Why does this while loop run after the condition is met?

Question

When I do a regular while loop like this

int x = 0;

while (x < 2) {
      System.out.println(x);
      x = x + 1;
}

it prints

0
1

but this second while loop runs one more time after the condition is met.

class Hobbits {
String name;

public static void main(String [] args) {

    Hobbits [] which = new Hobbits[3];

    int number = -1;

    while (number < 2) {

        number = number + 1;

        which[number] = new Hobbits();

        which[number].name = "bilbo";

        if (number == 1) {
            which[number].name = "frodo";
        }

        if (number == 2) {
            which[number].name = "sam";
        }

        System.out.print(which[number].name + " is a ");
        System.out.println("good Hobbit name");

    }
}
}

so the result is

bilbo is a good Hobbit name
frodo is a good Hobbit name
sam is a good Hobbit name

shouldn't it stop printing at "frodo is a good Hobbit name"

I set the condition for x < 2 so how does "sam" print if the while loop was supposed to stop at x == 1?

Edit: ohhh I get it now lol I was thinking like the increment was at the end of the code and the start was 0

Answer 1

There's nothing wrong in that behaviour.
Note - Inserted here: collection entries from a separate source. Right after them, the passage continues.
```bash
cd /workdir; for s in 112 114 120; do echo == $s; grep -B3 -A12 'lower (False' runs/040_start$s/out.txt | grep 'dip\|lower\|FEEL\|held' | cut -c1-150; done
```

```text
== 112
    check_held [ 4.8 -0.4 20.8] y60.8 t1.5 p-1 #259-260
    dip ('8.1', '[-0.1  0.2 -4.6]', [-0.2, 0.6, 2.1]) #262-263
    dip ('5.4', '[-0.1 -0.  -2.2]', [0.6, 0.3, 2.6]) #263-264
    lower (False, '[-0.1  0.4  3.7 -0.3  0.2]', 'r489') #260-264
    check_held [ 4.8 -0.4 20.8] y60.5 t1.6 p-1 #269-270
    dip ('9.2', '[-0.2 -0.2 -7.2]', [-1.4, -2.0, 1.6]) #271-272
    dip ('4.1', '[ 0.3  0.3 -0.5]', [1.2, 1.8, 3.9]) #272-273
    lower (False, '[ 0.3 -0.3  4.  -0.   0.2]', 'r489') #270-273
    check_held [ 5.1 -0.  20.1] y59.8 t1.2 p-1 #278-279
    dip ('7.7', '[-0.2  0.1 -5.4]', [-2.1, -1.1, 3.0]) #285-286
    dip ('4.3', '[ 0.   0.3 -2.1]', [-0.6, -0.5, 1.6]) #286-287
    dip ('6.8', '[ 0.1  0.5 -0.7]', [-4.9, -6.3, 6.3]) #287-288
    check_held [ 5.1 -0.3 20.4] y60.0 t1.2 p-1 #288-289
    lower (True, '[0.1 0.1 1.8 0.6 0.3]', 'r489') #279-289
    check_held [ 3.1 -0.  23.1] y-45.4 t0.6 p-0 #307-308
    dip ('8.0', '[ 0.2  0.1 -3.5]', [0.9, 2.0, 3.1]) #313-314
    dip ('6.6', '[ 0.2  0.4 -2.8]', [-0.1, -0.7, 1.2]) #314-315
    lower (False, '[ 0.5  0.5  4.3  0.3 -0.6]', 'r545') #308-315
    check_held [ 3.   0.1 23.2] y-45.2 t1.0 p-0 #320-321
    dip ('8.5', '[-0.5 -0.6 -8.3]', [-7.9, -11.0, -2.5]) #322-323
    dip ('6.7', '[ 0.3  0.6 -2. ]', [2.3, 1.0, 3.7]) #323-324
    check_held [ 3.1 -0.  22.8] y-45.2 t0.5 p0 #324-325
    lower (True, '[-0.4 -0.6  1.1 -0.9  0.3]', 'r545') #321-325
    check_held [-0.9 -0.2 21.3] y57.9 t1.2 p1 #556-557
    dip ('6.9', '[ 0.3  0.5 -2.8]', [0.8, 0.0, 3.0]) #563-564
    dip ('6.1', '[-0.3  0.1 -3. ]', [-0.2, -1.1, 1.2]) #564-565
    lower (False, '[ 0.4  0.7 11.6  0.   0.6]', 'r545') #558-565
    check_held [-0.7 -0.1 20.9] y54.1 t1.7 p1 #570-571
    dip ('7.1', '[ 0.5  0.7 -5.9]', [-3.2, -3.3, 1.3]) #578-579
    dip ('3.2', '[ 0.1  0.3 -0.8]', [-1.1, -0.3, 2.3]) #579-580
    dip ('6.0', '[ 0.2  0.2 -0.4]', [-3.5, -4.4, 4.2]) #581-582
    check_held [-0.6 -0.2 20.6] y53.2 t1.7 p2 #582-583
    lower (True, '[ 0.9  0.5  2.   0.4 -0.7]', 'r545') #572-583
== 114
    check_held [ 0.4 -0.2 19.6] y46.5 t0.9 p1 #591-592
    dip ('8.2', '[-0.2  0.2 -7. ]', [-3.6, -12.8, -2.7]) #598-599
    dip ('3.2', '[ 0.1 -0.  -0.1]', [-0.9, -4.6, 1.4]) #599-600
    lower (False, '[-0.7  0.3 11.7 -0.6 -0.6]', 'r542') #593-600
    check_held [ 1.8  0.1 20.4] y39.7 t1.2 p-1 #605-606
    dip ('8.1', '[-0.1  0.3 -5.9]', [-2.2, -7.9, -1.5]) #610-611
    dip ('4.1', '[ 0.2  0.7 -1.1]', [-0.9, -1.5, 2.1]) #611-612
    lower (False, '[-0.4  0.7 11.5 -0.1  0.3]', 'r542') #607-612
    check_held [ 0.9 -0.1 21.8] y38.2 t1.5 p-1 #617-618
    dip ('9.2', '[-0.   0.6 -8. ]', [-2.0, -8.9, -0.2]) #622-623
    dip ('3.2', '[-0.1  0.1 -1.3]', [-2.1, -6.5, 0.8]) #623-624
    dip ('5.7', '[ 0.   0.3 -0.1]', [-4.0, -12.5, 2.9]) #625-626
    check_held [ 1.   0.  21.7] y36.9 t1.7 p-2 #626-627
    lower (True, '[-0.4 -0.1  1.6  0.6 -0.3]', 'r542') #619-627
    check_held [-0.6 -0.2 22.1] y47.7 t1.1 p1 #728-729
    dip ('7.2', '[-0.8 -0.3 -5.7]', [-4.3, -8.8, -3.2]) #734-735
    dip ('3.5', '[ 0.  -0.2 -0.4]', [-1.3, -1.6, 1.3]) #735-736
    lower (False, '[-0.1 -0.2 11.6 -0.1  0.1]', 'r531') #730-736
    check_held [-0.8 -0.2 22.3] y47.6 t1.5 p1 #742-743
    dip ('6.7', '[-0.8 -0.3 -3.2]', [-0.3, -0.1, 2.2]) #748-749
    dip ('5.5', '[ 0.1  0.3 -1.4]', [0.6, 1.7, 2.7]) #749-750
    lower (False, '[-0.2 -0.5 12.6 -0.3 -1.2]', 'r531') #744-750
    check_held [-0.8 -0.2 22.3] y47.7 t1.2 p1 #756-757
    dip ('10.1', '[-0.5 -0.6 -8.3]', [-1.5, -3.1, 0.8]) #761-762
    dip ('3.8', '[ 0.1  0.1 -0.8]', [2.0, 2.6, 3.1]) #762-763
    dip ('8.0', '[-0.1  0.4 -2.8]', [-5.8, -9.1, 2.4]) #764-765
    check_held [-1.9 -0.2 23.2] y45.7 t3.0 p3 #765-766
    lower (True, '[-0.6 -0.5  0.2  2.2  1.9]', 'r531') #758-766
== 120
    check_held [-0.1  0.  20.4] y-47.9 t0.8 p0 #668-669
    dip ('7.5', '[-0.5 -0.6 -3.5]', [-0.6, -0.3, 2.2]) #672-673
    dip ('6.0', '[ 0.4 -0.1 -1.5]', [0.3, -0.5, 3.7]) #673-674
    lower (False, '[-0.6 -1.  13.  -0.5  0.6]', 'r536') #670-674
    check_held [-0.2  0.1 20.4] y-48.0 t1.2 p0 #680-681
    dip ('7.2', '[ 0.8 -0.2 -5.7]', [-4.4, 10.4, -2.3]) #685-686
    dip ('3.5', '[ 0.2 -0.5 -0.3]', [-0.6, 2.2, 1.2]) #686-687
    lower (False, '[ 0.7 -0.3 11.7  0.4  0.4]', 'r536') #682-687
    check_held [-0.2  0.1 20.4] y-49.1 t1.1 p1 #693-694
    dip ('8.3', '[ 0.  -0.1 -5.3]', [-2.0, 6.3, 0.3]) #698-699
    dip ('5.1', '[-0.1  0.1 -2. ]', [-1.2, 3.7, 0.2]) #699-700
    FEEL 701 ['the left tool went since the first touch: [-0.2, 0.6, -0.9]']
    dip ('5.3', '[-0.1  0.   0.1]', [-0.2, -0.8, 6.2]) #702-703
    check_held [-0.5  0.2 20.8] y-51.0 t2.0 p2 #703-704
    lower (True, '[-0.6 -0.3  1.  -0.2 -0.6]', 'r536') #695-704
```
You set number = -1 and then you do a loop that will iterate while number < 2. So, -1, 0 and 1. Three iterations. What's the problem? Let's do a simple trace:

number = -1
(-1 < 2)? Yes. Execute code inside while.
number = number + 1 (0)
(0 < 2)? Yes. Execute code inside while.
number = number + 1 (1)
(1 < 2)? Yes. Execute code inside while.
number = number + 1 (2)
(2 < 2)? No. Continue with the next instruction after the while block.

Answer 2

Because you have 3 iterations that are true:

• -1 < 2 == true
• 0 < 2 == true
• 1 < 2 == true
• 2 < 2 == false

Cheers

Answer 3

I will try to trace through it for you.

First case this is what happens.

x = 0
is 0 < 2? yes
print 0
0 <- 0 + 1   // here it becomes 1

is 1 < 2? yes
print 1
1 <- 1 + 1  // here it becomes 2

is 2 < 2? no

exit program

second loop works a bit more like this

number = -1
is number < 2? yes
number <- -1 + 1    // here it becomes 0
make hobbit "bilbo" at index 0
0 does not equal either 1 or 2
print hobbit at index 0 who is "bilbo"

is 0 < 2? yes
0 <- 0 + 1    // here it becomes 1
number equals 1 so make "frodo" at index 1
print hobbit at index 1 who is "frodo"

is 1 < 2? yes
1 <- 1 + 1  // becomes 2
number equals 2 so make "sam" at index 2
print hobbit at index 2 who is "sam"

is 2 < 2? no
end program

Answer 4

you can solve this easily with replace

int number = -1;

to

int number = 0;

Because! -1 + 1 = 0;

Answer 5

Here's your test case more closely matching your code:

class Test {
  public static void main(String[] args) {
    int x = -1;

    while (x < 2) {
      x = x + 1;
      System.out.println(x);
    }
  }
}

It does indeed print:

$ java Test
0
1
2

Your loop is not designed to stop when number is 2, it's designed to stop before the next iteration if the number is 2. Since you increment number early on in the loop, it will continue with that value until it's time to choose whether to iterate again.

• Before the first iteration, number = -1 which is <2 so it should iterate.

• Before the second iteration, number = 0, which is <2 so iterate.

• Before the third iteration, number = 1, which is <2 so iterate.

• Before the fourh iteration, number = 2, which is NOT <2 so stop.

You therefore get 3 iterations.

Your original test case had the right idea -- it's better to increment as the last step in the loop. That way, you start at 0 instead of -1, and you stop the loop based on the new value rather than the previous value.